University of New South Wales.
J Exp Psychol Anim Learn Cogn. 2021 Apr;47(2):211-215. doi: 10.1037/xan0000271.
Rescorla (2001) used the compound test procedure to compare associative changes to cues located at different points on a performance scale. He found that associative changes to cues conditioned in compound are not necessarily equal, as predicted by common error term theories like Rescorla and Wagner (1972), but instead are larger for the poorer predictor of a trial outcome.

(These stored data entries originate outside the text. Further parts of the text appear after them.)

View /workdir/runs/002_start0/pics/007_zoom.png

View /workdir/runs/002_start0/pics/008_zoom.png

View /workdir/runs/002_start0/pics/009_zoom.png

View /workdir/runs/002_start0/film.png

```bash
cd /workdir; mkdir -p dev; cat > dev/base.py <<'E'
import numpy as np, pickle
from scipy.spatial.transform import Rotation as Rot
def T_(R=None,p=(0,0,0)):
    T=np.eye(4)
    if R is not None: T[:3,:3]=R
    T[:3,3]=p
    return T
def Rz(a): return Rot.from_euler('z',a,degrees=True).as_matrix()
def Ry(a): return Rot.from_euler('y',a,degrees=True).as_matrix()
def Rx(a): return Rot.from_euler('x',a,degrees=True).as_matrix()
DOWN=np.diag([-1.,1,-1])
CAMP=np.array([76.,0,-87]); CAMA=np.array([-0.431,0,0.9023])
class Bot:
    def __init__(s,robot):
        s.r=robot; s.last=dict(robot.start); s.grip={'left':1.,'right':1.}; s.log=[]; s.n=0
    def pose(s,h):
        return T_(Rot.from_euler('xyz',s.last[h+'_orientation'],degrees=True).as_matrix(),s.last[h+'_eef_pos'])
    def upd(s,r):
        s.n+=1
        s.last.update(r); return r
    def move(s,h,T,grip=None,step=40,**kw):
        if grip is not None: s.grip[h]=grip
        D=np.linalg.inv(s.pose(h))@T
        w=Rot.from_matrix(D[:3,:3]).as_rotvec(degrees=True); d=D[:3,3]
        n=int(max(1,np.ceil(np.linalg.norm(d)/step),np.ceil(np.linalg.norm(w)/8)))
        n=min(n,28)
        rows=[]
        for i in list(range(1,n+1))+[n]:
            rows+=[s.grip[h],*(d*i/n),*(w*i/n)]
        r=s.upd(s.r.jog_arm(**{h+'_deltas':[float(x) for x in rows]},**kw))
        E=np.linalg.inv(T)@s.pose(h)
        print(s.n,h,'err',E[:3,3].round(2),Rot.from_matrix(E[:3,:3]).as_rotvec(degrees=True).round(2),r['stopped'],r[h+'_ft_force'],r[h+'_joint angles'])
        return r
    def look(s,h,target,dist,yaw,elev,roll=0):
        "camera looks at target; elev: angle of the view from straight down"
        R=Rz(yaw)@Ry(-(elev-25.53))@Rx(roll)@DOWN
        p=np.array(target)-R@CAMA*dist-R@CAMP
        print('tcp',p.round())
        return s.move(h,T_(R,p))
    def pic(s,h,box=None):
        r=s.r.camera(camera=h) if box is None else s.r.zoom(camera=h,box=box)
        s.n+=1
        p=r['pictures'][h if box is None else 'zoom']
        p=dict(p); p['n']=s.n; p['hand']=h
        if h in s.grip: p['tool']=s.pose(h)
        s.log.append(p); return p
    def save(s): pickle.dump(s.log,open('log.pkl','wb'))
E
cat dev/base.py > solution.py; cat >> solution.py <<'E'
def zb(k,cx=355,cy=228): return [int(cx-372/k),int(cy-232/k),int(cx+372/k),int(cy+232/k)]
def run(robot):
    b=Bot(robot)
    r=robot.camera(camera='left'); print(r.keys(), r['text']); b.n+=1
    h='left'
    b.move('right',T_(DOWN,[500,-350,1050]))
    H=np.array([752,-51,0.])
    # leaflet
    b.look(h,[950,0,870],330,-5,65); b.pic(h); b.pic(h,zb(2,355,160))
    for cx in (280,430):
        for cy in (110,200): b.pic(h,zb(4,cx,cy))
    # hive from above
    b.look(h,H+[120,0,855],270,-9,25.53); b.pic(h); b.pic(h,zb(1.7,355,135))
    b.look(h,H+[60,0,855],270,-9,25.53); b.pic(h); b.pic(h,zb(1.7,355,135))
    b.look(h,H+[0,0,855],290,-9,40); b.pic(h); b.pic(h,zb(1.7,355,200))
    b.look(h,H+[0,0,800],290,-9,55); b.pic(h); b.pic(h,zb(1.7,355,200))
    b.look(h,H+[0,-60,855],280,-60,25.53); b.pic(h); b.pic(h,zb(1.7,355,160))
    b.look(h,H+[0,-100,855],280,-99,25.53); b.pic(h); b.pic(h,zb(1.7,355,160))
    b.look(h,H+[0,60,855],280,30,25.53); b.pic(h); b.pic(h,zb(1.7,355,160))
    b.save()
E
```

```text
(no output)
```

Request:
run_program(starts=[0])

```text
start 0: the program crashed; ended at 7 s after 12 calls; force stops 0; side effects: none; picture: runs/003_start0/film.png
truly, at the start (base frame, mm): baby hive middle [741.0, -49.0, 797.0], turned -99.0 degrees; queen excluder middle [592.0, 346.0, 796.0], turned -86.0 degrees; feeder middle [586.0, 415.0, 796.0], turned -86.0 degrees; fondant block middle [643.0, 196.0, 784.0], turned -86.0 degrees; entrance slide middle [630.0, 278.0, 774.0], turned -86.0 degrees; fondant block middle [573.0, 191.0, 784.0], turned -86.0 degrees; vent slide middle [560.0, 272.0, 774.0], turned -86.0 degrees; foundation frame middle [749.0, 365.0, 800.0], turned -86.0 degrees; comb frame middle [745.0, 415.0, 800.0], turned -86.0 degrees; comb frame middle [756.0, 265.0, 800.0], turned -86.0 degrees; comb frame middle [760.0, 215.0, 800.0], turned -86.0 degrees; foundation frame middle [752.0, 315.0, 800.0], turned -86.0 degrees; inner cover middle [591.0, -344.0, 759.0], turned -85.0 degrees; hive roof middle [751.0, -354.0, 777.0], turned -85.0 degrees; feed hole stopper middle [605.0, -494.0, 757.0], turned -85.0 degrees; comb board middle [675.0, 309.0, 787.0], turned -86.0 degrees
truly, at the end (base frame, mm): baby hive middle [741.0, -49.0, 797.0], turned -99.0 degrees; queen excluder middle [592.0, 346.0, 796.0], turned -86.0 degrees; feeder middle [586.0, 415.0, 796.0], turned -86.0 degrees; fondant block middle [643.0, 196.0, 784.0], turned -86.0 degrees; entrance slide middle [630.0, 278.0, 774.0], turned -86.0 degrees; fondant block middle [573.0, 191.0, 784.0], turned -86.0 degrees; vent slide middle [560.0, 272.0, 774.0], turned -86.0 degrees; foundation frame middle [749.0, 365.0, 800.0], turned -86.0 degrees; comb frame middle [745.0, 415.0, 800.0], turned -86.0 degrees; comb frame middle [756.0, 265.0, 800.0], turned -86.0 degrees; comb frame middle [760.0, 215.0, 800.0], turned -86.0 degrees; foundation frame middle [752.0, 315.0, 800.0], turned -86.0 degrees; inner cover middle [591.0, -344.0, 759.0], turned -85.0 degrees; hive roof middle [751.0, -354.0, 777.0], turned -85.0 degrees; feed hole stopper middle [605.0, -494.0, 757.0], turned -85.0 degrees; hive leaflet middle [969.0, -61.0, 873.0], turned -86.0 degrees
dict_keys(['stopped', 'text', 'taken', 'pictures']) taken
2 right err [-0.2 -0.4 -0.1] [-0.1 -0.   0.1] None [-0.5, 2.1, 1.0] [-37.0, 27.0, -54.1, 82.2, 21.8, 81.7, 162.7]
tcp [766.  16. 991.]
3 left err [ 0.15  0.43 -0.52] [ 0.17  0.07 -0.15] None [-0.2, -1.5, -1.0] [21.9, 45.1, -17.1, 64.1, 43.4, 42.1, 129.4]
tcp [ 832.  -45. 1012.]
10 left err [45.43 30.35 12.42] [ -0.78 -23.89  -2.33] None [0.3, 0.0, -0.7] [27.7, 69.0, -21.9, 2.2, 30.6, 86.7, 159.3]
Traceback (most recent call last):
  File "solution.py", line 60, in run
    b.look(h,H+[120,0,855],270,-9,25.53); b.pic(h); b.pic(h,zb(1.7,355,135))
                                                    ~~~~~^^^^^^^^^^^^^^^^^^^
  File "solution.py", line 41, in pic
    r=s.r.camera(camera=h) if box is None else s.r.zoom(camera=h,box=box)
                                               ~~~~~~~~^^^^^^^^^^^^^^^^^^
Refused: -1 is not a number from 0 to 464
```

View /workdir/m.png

Hence, Rescorla proposed a modification to the Rescorla-Wagner model whereby associative change is calculated as the product of 2 error terms: a common error term, as in the original model, and a unique error term for each cue present, which accounts for his findings that the poorer predictor of a trial outcome undergoes more associative change. In a recent study, Spicer, Mitchell, Wills, and Jones (2020) reported findings that appear to be inconsistent with Rescorla's proposal. These authors compared associative changes to cues that differed in associative strength as well as the certainty with which they predicted a trial outcome: One cue had greater strength than did the other, but its prediction of the trial outcome was less certain. Spicer et al. found that the cue that evoked a larger prediction error (the more certain cue) underwent less (not more) associative change and, thereby, concluded that associative change in people is not primarily determined by prediction error. Instead, they argued that cues that predict certain outcomes are somewhat protected from further associative change (theory protection), resulting in greater change to cues that predict uncertain outcomes. In this article, we offer an alternative explanation for the Spicer et al. findings using an approach described by Holmes, Chan, and Westbrook (2019). We show that if the learning-to-performance mapping function is a double sigmoid across the full range of associative strength, the Rescorla-Wagner model accommodates Rescorla's compound test results, as well as those reported by Spicer et al. (PsycInfo Database Record (c) 2021 APA, all rights reserved).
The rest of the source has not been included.